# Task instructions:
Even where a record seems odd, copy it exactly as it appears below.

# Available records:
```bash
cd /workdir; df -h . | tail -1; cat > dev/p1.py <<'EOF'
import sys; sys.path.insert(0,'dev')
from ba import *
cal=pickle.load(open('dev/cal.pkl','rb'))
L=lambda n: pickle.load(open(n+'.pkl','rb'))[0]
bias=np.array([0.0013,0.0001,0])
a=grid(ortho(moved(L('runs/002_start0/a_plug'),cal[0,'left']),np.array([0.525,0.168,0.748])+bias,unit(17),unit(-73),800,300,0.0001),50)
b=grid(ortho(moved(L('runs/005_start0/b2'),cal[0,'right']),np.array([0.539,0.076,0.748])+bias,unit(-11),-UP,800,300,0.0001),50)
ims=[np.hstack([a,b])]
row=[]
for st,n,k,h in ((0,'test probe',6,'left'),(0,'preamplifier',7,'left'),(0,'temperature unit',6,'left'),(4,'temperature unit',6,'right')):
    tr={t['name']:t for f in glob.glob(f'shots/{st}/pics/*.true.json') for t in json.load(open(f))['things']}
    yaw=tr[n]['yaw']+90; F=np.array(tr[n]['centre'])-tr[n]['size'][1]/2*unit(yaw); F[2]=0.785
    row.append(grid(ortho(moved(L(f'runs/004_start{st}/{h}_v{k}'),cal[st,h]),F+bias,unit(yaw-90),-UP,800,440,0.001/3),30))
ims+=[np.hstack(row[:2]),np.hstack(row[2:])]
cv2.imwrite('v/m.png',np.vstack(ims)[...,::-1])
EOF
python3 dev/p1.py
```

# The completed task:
```bash
cd /workdir; df -h . | tail -1; cat > dev/p1.py <<'EOF'
import sys; sys.path.insert(0,'dev')
from ba import *
cal=pickle.load(open('dev/cal.pkl','rb'))
L=lambda n: pickle.load(open(n+'.pkl','rb'))[0]
bias=np.array([0.0013,0.0001,0])
a=grid(ortho(moved(L('runs/002_start0/a_plug'),cal[0,'left']),np.array([0.525,0.168,0.748])+bias,unit(17),unit(-73),800,300,0.0001),50)
b=grid(ortho(moved(L('runs/005_start0/b2'),cal[0,'right']),np.array([0.539,0.076,0.748])+bias,unit(-11),-UP,800,300,0.0001),50)
ims=[np.hstack([a,b])]
row=[]
for st,n,k,h in ((0,'test probe',6,'left'),(0,'preamplifier',7,'left'),(0,'temperature unit',6,'left'),(4,'temperature unit',6,'right')):
    tr={t['name']:t for f in glob.glob(f'shots/{st}/pics/*.true.json') for t in json.load(open(f))['things']}
    yaw=tr[n]['yaw']+90; F=np.array(tr[n]['centre'])-tr[n]['size'][1]/2*unit(yaw); F[2]=0.785
    row.append(grid(ortho(moved(L(f'runs/004_start{st}/{h}_v{k}'),cal[st,h]),F+bias,unit(yaw-90),-UP,800,440,0.001/3),30))
ims+=[np.hstack(row[:2]),np.hstack(row[2:])]
cv2.imwrite('v/m.png',np.vstack(ims)[...,::-1])
EOF
python3 dev/p1.py
```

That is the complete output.